Женщины двигались за ним гурьбой, громко охали, подбирали юбки, смело лезли в грязь и вопросов не задавали — они верили Распутину. Если взглянуть со стороны — ни дать ни взять экскурсовод движется, рукою тычет влево, вправо, купеческие достопримечательности показывает, объясняет, что к чему. Впрочем, когда у Распутина спросили, знает ли он такое слово «экскурсовод», в ответ прозвучало: «Нет».
— Даже никогда не слышал, — добавил он, подумав.
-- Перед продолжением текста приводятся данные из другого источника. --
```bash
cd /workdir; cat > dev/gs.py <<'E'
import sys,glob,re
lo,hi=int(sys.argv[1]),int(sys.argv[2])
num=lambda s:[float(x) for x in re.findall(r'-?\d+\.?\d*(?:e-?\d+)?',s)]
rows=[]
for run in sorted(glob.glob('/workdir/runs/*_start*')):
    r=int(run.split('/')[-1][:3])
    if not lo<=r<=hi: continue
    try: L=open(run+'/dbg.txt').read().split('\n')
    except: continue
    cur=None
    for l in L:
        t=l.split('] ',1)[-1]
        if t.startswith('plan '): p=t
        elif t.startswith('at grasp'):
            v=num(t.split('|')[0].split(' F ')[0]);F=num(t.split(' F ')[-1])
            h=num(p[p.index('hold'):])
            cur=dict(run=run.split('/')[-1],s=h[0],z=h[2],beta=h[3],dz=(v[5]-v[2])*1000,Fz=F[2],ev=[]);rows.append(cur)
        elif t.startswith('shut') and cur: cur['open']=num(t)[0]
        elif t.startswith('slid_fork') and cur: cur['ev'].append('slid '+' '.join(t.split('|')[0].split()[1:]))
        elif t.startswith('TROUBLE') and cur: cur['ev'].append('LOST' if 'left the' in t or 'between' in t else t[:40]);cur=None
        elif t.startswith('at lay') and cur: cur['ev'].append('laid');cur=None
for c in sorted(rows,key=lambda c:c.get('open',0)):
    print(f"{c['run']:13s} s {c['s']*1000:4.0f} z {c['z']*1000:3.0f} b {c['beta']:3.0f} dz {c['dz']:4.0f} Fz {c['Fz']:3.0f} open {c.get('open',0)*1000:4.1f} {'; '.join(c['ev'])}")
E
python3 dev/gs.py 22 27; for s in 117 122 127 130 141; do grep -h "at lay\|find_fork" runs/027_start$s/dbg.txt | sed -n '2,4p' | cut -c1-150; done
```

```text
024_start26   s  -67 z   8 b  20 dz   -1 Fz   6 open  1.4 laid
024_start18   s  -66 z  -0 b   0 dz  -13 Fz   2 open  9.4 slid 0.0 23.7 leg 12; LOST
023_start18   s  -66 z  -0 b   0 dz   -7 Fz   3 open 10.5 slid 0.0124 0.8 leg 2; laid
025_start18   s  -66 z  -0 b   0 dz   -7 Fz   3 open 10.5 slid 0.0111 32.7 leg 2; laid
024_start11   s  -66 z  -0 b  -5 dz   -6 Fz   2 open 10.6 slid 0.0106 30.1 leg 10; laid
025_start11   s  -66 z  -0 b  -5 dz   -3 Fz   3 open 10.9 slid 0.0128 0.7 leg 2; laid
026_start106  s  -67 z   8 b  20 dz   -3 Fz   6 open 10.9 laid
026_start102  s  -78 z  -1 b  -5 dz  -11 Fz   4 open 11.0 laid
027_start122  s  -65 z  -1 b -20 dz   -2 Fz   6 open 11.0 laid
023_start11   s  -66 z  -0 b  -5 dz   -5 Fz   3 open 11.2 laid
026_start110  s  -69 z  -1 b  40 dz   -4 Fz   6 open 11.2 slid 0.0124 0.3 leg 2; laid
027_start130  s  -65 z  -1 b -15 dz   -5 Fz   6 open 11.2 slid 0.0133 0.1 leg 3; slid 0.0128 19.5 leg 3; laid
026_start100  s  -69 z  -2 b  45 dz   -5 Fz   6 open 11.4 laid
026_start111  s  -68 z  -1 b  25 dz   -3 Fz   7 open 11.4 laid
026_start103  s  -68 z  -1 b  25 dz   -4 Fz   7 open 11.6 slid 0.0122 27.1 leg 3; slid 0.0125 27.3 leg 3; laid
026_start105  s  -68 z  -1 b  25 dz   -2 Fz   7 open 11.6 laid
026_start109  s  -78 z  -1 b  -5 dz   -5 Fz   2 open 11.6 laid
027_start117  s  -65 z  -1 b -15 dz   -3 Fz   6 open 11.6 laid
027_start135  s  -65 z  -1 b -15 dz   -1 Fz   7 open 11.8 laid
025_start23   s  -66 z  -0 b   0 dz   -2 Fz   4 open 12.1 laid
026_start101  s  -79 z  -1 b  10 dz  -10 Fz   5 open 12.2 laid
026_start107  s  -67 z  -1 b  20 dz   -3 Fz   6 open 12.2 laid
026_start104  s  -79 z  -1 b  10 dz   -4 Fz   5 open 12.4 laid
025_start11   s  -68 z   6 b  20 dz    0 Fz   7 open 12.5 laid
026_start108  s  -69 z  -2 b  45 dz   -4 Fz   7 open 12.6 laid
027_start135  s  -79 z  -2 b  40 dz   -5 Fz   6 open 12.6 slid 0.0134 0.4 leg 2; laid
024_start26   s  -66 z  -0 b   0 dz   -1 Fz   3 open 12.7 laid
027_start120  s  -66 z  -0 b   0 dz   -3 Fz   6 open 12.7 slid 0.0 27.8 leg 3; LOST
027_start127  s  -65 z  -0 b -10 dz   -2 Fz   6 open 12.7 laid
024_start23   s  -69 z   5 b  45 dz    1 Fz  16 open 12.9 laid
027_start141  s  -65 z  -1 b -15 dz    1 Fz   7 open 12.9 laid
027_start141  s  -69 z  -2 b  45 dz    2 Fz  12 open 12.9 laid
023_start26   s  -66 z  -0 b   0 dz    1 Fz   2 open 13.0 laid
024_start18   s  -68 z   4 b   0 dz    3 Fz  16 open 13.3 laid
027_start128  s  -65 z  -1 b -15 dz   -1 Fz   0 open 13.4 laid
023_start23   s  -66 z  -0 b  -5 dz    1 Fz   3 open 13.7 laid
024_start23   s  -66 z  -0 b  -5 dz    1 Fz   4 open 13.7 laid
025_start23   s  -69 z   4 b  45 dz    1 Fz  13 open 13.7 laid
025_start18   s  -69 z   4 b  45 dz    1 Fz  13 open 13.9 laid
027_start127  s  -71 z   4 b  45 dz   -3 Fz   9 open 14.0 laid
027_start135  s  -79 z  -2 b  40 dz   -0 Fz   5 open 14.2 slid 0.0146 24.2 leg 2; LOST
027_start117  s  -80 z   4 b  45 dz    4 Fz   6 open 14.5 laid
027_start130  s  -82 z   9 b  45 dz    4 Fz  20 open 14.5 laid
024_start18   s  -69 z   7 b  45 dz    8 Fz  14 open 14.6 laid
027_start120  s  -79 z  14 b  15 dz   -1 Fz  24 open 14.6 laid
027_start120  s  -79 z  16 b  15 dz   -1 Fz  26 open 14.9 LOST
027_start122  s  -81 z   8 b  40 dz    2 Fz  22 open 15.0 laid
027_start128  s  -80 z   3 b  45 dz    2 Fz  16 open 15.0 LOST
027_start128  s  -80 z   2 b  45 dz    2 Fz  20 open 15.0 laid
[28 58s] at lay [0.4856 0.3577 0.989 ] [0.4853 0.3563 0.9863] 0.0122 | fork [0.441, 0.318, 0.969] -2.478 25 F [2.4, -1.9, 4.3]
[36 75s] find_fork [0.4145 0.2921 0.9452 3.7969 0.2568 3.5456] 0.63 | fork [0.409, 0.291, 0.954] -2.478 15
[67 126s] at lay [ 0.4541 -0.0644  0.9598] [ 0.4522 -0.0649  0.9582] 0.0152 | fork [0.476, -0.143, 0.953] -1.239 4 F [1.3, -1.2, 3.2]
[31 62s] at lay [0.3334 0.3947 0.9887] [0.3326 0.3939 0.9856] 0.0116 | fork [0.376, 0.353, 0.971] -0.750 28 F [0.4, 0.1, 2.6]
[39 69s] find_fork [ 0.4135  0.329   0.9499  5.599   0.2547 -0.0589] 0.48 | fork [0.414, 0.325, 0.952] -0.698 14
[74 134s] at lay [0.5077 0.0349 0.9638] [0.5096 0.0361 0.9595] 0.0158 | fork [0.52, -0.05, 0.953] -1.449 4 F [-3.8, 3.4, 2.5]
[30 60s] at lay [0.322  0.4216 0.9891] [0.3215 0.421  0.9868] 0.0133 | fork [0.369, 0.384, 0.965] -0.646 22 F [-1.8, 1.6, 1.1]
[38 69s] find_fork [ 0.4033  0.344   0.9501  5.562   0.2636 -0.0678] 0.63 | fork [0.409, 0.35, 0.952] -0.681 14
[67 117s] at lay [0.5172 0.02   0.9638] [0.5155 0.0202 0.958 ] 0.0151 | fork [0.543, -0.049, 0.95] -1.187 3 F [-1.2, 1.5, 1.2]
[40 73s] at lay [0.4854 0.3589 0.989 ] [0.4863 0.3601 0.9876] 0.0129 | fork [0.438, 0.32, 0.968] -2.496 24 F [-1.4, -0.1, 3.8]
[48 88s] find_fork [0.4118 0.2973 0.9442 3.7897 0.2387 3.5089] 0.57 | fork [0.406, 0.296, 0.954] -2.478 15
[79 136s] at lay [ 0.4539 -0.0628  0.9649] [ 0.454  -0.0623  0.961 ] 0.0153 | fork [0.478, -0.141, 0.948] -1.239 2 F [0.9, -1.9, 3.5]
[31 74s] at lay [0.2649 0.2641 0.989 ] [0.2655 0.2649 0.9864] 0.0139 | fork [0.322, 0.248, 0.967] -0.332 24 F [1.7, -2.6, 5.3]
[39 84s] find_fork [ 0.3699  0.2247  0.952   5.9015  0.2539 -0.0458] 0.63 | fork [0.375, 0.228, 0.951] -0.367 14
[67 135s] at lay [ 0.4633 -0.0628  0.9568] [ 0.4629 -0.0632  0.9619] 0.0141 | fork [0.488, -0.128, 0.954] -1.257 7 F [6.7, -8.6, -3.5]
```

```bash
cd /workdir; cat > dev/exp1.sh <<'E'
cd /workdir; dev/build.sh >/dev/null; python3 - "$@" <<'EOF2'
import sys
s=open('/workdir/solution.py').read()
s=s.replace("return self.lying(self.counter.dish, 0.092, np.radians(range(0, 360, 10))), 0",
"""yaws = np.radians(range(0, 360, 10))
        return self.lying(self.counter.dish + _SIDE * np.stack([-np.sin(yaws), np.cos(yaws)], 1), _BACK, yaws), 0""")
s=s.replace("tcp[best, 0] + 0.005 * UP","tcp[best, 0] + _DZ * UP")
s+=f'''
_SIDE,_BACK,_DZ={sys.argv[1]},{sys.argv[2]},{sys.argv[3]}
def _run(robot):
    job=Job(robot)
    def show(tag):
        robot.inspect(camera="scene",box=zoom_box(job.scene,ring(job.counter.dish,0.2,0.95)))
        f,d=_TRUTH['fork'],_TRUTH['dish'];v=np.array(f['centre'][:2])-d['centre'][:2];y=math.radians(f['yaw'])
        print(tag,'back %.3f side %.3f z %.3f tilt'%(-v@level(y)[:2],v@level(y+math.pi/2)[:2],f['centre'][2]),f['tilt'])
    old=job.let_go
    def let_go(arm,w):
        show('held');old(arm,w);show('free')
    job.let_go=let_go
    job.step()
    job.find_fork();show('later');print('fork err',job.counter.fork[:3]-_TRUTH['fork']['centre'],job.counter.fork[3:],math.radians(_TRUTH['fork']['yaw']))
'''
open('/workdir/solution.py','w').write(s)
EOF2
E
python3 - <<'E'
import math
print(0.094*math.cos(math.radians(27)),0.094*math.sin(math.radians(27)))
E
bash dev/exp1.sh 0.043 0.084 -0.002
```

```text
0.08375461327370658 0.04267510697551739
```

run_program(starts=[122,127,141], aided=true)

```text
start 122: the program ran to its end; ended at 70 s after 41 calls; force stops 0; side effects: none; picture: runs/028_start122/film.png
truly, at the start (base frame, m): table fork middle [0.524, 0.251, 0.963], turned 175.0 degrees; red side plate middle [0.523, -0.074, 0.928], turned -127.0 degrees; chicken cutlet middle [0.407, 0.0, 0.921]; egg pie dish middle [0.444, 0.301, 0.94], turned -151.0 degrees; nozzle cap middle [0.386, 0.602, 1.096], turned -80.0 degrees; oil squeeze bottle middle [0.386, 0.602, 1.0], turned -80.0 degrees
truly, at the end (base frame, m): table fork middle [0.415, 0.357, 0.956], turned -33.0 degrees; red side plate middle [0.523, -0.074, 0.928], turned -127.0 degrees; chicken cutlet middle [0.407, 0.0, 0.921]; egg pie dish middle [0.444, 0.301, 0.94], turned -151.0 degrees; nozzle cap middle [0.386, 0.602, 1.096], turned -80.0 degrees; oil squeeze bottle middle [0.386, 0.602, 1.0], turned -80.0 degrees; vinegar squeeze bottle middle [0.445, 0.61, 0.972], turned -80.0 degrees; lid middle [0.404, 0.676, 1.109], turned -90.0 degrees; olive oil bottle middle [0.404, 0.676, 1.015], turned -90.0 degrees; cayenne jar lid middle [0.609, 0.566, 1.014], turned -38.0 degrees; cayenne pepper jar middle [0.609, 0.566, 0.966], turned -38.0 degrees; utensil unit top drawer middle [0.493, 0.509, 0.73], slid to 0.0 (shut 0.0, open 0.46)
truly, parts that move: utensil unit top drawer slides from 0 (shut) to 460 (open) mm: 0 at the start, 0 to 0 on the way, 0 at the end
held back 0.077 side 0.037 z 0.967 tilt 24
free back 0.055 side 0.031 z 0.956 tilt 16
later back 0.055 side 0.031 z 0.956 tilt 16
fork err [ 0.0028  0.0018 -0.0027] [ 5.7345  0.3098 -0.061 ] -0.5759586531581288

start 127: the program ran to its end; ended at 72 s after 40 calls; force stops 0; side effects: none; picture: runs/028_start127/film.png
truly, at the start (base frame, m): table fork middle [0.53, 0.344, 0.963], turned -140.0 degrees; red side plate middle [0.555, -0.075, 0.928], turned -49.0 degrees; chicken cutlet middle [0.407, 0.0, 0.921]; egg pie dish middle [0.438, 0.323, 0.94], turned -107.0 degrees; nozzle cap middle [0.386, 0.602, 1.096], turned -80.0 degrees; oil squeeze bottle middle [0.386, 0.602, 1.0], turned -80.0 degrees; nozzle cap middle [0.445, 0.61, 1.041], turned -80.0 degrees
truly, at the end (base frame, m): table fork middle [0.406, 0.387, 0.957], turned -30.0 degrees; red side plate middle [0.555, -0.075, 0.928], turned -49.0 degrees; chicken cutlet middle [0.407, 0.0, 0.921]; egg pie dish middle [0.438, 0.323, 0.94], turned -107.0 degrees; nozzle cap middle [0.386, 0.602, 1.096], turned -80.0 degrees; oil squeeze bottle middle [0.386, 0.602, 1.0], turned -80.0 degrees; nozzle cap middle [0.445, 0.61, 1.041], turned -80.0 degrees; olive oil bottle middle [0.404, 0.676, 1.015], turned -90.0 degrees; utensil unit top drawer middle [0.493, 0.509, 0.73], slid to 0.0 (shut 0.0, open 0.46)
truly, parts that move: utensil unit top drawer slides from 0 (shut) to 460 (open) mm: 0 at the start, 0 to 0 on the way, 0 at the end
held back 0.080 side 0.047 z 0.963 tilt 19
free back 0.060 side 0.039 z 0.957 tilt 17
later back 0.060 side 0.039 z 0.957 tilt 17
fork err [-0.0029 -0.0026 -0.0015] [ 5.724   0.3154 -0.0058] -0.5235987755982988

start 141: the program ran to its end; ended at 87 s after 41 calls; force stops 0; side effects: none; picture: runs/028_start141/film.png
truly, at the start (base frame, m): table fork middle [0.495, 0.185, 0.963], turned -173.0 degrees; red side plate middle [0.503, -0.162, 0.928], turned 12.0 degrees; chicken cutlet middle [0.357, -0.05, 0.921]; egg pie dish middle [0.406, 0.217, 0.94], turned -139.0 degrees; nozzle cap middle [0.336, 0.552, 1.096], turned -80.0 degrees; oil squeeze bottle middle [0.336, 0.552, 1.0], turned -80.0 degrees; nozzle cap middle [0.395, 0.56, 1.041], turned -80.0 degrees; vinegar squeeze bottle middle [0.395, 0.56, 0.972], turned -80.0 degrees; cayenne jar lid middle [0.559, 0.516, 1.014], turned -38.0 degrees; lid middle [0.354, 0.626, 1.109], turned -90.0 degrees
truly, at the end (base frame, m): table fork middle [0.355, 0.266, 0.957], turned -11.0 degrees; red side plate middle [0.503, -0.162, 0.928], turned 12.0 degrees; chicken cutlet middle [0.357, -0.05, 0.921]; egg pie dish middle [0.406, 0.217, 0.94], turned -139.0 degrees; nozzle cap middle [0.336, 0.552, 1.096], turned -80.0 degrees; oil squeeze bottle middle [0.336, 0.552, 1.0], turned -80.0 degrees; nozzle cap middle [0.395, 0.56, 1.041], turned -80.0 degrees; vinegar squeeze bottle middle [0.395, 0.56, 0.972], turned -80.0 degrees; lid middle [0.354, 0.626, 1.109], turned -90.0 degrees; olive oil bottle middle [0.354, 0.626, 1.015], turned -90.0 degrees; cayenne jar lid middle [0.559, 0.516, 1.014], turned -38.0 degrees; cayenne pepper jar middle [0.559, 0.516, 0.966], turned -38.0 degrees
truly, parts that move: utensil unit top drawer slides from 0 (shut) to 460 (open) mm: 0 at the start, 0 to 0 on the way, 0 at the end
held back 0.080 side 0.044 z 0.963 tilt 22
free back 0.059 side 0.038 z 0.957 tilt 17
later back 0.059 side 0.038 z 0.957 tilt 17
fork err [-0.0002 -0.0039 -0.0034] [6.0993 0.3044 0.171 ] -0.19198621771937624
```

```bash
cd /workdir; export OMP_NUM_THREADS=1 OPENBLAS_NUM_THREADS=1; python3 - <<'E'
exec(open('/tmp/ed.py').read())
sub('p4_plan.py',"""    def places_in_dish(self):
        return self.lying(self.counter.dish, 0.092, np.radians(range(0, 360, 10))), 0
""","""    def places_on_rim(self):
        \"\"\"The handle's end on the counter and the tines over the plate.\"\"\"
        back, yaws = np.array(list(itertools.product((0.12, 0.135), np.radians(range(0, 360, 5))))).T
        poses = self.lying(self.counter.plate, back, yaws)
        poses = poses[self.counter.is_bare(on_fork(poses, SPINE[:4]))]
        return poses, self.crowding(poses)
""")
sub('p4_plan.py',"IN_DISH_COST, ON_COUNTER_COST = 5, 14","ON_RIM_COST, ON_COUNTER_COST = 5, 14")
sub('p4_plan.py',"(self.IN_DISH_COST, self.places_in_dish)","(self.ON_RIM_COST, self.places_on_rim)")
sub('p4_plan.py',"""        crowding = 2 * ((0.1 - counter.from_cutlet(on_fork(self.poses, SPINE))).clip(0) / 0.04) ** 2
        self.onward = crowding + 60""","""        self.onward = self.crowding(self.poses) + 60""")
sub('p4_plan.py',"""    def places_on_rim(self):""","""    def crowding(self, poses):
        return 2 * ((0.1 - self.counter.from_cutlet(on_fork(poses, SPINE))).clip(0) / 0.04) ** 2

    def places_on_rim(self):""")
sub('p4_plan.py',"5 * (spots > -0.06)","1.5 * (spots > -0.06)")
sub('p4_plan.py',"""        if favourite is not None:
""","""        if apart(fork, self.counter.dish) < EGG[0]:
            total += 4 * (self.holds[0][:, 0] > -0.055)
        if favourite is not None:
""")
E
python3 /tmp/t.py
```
Остановившись, Распутин оглядел свою свиту и сказал:
— Про эти места я могу рассказывать много, вот тут всё это, — он больно постучал себя кулаком по груди, стараясь бить в то место, где было сердце, это заметила полная тридцатилетняя красавица, кинулась к Распутину:
— Отец Григорий! По сердцу бить опасно!
— Ничего, ничего, у меня сердце крепкое. — Распутин не боялся за своё сердце, снова стукнул по нему, сильнее, чем в прошлый раз. — Бью как хочу. Я вот о чём желаю спросить, бабоньки... — В Тюмени он мог произнести любое слово, не только безобидное «бабоньки», он не стеснялся в выражениях, считая, что постыдной речи нет, в общении между людьми всё годится, всякие слова. — В Покровское как поедем, землёй или водой?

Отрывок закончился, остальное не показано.